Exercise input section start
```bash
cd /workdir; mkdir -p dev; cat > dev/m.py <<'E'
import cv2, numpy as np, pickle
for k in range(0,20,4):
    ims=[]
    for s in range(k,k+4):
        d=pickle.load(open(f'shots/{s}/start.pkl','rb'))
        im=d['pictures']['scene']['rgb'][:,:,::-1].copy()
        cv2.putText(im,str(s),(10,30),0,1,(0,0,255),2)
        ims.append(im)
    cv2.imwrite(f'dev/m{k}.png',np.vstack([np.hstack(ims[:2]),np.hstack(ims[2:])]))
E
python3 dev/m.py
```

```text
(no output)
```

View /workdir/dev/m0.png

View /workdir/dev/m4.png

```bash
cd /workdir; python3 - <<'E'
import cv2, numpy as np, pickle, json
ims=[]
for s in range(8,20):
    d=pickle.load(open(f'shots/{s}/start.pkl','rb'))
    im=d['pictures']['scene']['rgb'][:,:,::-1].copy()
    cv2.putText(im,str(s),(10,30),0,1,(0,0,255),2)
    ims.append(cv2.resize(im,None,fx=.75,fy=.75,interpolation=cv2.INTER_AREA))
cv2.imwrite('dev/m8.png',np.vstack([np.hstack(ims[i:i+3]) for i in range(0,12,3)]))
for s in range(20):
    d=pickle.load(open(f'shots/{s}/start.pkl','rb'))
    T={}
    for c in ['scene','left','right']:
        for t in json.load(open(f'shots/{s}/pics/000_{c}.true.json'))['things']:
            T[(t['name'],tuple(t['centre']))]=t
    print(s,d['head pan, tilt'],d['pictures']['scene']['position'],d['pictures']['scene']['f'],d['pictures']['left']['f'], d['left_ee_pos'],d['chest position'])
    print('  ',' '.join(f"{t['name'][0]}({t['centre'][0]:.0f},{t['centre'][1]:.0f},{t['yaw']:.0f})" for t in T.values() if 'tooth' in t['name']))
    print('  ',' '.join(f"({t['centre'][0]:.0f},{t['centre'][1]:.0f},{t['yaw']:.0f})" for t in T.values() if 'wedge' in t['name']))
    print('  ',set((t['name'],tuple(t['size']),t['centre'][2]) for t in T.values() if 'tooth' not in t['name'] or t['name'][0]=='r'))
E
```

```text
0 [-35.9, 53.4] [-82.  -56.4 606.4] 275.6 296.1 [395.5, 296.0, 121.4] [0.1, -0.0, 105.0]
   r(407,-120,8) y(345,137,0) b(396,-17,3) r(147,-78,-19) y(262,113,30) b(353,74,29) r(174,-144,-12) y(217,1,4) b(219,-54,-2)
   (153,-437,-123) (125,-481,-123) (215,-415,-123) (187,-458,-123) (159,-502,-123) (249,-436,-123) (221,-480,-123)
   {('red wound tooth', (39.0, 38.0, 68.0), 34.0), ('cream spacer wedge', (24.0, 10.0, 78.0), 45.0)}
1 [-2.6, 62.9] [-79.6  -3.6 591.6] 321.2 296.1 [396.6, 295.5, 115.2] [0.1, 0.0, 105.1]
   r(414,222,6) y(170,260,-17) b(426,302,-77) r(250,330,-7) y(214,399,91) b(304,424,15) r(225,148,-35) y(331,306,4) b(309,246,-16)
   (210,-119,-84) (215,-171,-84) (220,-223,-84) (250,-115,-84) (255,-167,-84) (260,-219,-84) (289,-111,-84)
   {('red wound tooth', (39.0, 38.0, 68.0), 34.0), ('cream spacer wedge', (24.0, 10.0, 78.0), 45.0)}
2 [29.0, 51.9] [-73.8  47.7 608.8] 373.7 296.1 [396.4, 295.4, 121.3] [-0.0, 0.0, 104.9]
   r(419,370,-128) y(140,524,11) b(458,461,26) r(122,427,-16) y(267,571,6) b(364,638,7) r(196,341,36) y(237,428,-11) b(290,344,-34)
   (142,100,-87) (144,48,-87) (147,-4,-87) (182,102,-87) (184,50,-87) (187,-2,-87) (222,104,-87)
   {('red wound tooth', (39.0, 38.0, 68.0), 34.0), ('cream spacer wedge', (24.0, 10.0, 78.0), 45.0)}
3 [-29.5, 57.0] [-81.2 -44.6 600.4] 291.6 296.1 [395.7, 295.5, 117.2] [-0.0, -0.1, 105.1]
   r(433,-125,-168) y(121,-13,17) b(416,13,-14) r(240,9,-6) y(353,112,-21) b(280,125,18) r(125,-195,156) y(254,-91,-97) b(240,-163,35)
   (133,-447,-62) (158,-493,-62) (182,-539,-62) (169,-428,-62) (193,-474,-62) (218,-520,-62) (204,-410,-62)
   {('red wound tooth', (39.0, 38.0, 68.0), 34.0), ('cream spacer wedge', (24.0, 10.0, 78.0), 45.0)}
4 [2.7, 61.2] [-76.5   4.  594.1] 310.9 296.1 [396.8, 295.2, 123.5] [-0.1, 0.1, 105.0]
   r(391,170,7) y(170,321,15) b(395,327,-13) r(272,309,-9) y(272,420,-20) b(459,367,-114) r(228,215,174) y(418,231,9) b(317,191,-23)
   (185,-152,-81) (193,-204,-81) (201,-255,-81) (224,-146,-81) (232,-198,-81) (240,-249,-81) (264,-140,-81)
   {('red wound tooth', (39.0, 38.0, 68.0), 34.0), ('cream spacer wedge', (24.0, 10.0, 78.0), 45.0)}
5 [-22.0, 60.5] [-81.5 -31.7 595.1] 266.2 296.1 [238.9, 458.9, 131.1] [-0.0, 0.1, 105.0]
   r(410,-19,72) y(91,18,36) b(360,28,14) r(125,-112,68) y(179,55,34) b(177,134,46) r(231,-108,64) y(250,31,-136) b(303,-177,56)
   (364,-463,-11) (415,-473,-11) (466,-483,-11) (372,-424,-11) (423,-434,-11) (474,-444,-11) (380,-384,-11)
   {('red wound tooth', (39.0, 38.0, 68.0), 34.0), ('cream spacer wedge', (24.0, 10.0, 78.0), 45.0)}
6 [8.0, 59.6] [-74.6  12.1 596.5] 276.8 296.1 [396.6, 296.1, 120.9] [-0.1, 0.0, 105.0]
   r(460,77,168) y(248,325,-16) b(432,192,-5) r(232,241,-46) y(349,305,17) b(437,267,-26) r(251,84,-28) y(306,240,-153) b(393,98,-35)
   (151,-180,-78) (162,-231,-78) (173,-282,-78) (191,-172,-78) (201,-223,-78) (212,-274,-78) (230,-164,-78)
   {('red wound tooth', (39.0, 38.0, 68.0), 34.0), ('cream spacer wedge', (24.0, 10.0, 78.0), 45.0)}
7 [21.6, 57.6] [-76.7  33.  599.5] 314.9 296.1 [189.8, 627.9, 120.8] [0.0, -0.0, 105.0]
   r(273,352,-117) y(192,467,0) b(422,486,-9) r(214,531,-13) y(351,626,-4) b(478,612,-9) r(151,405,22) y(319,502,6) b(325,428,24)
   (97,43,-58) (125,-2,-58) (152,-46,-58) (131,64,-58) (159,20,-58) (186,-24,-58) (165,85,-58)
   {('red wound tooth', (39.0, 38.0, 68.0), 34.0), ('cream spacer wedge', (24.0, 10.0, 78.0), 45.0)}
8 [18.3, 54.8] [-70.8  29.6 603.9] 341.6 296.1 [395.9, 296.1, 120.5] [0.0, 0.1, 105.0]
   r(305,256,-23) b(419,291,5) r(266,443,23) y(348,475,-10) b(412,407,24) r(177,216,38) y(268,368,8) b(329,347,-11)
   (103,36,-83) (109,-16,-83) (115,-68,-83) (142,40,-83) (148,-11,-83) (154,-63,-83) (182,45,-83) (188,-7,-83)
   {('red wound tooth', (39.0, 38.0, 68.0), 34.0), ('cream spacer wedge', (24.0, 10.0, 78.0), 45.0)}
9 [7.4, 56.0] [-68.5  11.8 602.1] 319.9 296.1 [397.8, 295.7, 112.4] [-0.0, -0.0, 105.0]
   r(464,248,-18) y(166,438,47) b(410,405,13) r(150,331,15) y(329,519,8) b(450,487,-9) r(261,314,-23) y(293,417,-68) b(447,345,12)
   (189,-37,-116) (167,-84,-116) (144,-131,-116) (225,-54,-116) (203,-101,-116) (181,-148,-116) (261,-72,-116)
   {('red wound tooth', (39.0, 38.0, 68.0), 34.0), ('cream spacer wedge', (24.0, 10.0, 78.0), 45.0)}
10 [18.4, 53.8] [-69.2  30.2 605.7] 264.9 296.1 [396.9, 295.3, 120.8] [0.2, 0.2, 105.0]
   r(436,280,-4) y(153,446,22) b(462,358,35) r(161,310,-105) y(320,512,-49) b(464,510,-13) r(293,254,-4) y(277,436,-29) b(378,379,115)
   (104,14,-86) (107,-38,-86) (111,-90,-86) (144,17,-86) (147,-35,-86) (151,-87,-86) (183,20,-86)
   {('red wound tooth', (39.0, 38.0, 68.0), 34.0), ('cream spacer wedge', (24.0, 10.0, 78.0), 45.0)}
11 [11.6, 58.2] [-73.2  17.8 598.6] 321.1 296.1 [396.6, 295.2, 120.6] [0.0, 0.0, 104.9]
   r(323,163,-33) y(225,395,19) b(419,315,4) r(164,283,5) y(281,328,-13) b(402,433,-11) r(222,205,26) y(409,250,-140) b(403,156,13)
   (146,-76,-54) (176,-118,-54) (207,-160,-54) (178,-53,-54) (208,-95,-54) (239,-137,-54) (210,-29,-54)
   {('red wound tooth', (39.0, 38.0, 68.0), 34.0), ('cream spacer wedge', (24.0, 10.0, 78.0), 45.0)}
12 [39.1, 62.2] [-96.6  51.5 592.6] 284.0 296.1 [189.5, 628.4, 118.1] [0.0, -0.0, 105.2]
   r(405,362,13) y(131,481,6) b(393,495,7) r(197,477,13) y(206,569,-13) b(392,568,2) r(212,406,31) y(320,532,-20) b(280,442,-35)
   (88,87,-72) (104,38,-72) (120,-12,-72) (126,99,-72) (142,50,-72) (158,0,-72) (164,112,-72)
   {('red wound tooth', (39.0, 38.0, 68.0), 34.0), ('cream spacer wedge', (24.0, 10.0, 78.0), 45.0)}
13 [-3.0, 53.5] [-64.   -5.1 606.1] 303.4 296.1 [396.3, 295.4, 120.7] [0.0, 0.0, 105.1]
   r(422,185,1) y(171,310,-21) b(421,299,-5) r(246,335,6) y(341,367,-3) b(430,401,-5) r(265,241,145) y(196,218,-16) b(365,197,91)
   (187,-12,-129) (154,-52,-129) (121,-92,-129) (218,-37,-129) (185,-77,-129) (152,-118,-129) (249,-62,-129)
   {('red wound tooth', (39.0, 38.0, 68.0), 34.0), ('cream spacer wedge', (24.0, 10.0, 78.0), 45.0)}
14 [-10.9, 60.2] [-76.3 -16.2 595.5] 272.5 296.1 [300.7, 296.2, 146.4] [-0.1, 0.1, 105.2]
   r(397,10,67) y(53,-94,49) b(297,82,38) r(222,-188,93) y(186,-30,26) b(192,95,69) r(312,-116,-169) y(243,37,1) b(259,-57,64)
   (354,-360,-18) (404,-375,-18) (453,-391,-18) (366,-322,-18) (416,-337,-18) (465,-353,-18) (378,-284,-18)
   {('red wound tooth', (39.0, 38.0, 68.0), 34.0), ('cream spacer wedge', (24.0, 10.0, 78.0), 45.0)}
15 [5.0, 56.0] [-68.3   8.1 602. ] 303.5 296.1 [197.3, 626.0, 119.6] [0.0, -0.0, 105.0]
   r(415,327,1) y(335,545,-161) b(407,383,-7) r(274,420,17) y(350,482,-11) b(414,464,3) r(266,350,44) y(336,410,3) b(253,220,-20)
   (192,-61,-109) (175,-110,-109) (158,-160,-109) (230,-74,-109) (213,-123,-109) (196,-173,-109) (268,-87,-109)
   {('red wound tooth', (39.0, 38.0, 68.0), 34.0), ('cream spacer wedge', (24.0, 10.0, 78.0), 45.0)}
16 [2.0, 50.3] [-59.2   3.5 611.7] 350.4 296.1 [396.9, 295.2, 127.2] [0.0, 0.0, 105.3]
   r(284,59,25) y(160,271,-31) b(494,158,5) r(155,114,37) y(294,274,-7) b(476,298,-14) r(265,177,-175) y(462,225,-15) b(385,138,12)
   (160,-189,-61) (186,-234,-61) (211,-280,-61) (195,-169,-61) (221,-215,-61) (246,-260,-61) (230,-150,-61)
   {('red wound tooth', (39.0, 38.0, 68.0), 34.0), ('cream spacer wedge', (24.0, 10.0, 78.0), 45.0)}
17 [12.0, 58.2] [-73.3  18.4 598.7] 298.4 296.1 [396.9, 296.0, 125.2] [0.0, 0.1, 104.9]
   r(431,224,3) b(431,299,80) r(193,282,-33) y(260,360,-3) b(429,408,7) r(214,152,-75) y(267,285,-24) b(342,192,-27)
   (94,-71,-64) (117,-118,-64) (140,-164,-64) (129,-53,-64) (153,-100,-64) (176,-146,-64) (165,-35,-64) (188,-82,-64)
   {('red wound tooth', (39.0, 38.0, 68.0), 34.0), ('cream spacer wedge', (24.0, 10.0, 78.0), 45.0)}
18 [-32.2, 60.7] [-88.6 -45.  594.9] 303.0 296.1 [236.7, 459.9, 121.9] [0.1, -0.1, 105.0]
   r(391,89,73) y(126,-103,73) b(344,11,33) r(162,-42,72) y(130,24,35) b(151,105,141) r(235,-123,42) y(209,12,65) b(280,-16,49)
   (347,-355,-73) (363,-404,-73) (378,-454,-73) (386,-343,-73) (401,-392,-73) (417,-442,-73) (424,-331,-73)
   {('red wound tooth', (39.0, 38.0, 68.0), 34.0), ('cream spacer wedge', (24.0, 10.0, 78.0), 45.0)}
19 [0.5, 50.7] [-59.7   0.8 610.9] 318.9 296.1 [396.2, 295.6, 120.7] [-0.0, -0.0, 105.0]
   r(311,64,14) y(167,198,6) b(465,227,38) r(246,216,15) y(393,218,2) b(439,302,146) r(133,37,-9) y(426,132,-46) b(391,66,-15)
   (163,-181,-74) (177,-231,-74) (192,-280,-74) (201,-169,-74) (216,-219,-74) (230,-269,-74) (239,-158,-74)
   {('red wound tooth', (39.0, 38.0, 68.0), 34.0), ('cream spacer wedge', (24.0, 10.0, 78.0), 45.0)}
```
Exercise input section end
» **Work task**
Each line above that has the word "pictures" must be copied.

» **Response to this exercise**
        im=d['pictures']['scene']['rgb'][:,:,::-1].copy()
    im=d['pictures']['scene']['rgb'][:,:,::-1].copy()
    print(s,d['head pan, tilt'],d['pictures']['scene']['position'],d['pictures']['scene']['f'],d['pictures']['left']['f'], d['left_ee_pos'],d['chest position'])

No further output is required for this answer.